Continuano a ripeterci che ci stanno lavorando ma nel frattempo il sostegno che abbiamo ricevuto si è tradotto per noi solo in un ulteriore indebitamento. Molti pubblici esercizi – spiega Bianchi- rischiano seriamente di non riuscire a sopravvivere e di lasciare molti lavoratori e famiglie senza lavoro.
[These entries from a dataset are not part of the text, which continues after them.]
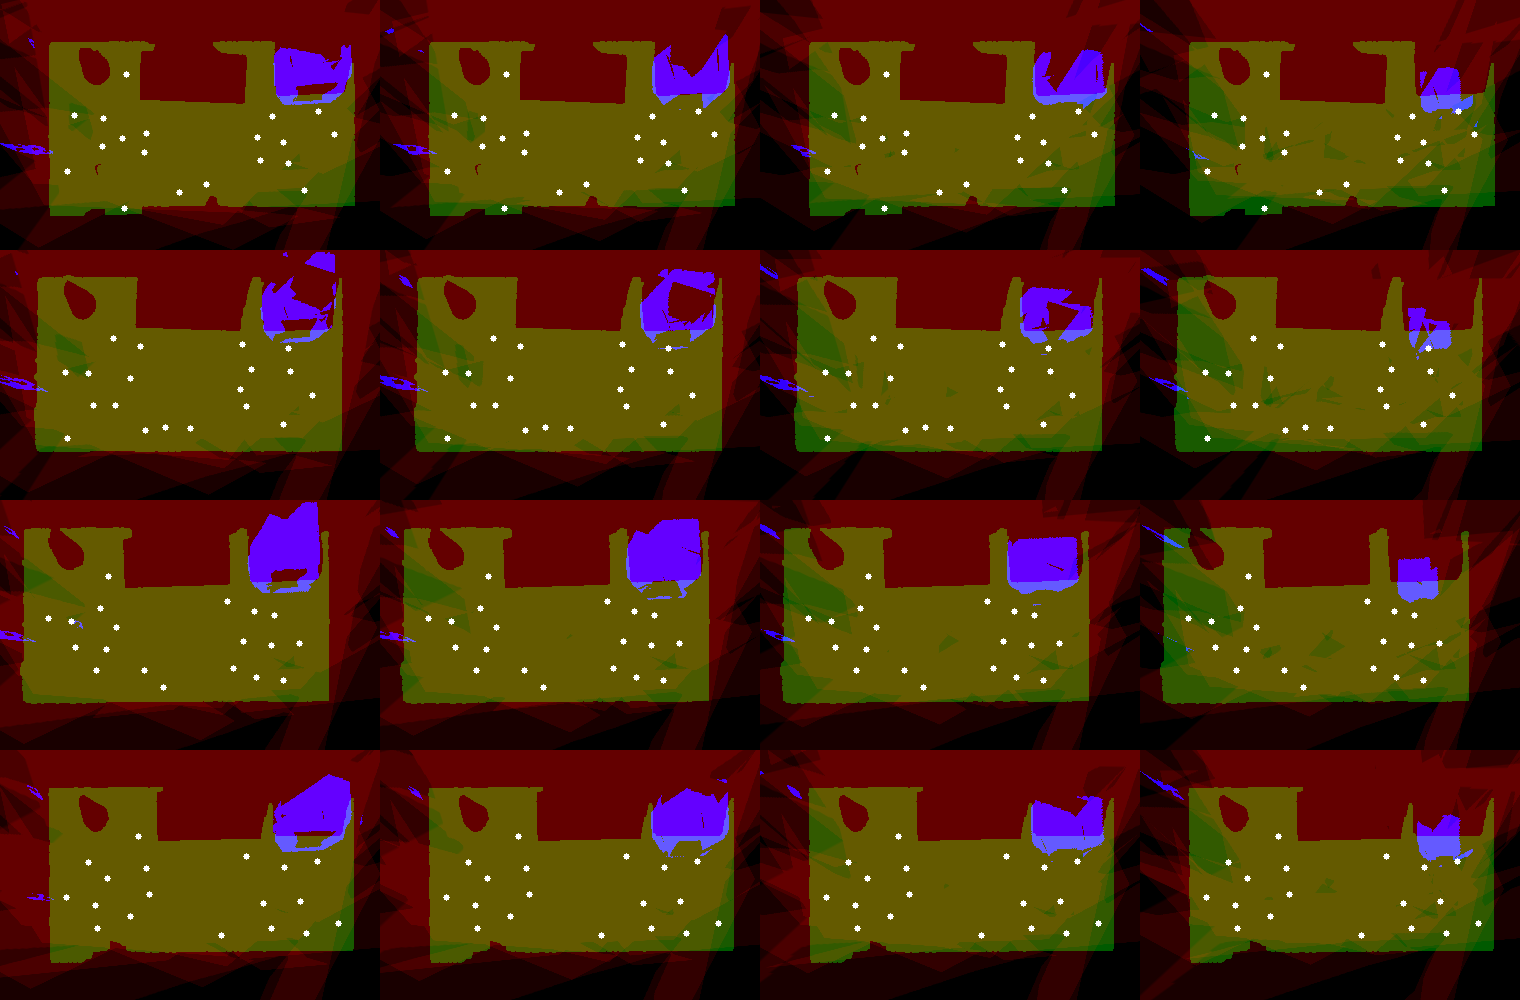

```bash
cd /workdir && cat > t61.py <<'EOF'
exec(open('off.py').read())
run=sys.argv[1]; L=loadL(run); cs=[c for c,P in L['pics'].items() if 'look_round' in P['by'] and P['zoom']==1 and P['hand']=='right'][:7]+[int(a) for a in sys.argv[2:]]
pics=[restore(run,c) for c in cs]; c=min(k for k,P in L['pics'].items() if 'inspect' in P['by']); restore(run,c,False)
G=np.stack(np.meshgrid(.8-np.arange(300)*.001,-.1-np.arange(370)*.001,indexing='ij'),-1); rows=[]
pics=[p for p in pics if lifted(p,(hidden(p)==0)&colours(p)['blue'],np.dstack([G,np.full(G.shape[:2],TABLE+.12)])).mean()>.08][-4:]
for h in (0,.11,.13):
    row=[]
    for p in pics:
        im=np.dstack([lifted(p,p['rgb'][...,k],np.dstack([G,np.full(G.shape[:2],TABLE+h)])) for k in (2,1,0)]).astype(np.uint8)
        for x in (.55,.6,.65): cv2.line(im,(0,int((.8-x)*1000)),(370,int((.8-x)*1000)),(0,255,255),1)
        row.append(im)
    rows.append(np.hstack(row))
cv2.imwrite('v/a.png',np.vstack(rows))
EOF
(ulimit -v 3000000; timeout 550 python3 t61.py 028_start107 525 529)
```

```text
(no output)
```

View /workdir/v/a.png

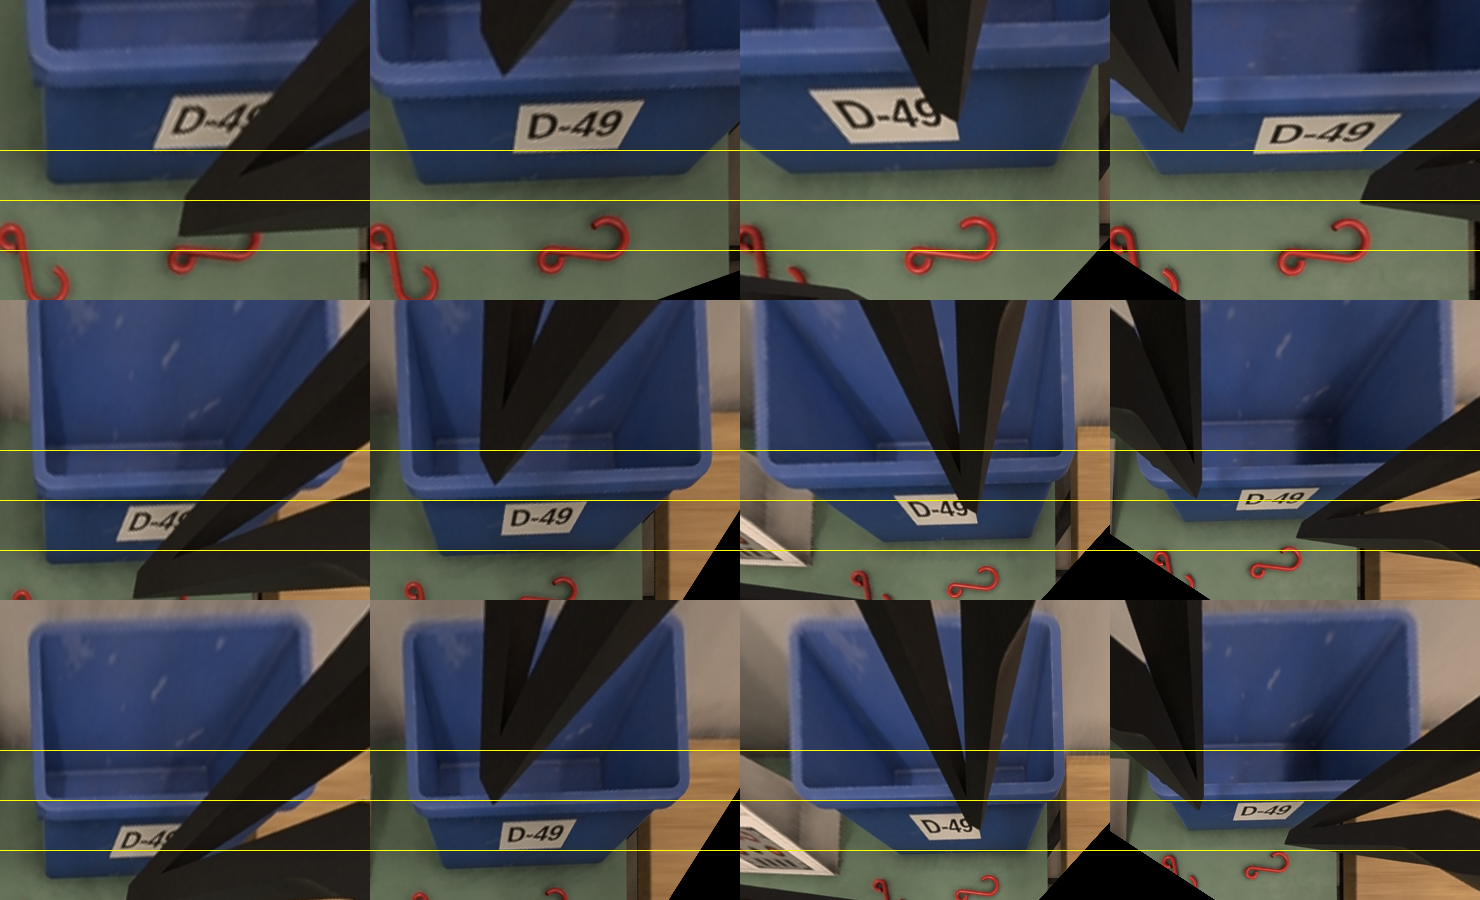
Chiediamo a chi ci amministra misure importanti e immediate a sostegno dell’economia locale. Come imprenditori e cittadini riteniamo doveroso pagare le tasse perché vogliamo servizi che funzionino allo stesso modo però è doveroso da parte dello Stato e dell’amministrazione locale sostenere il tessuto economico del Paese in questa emergenza”.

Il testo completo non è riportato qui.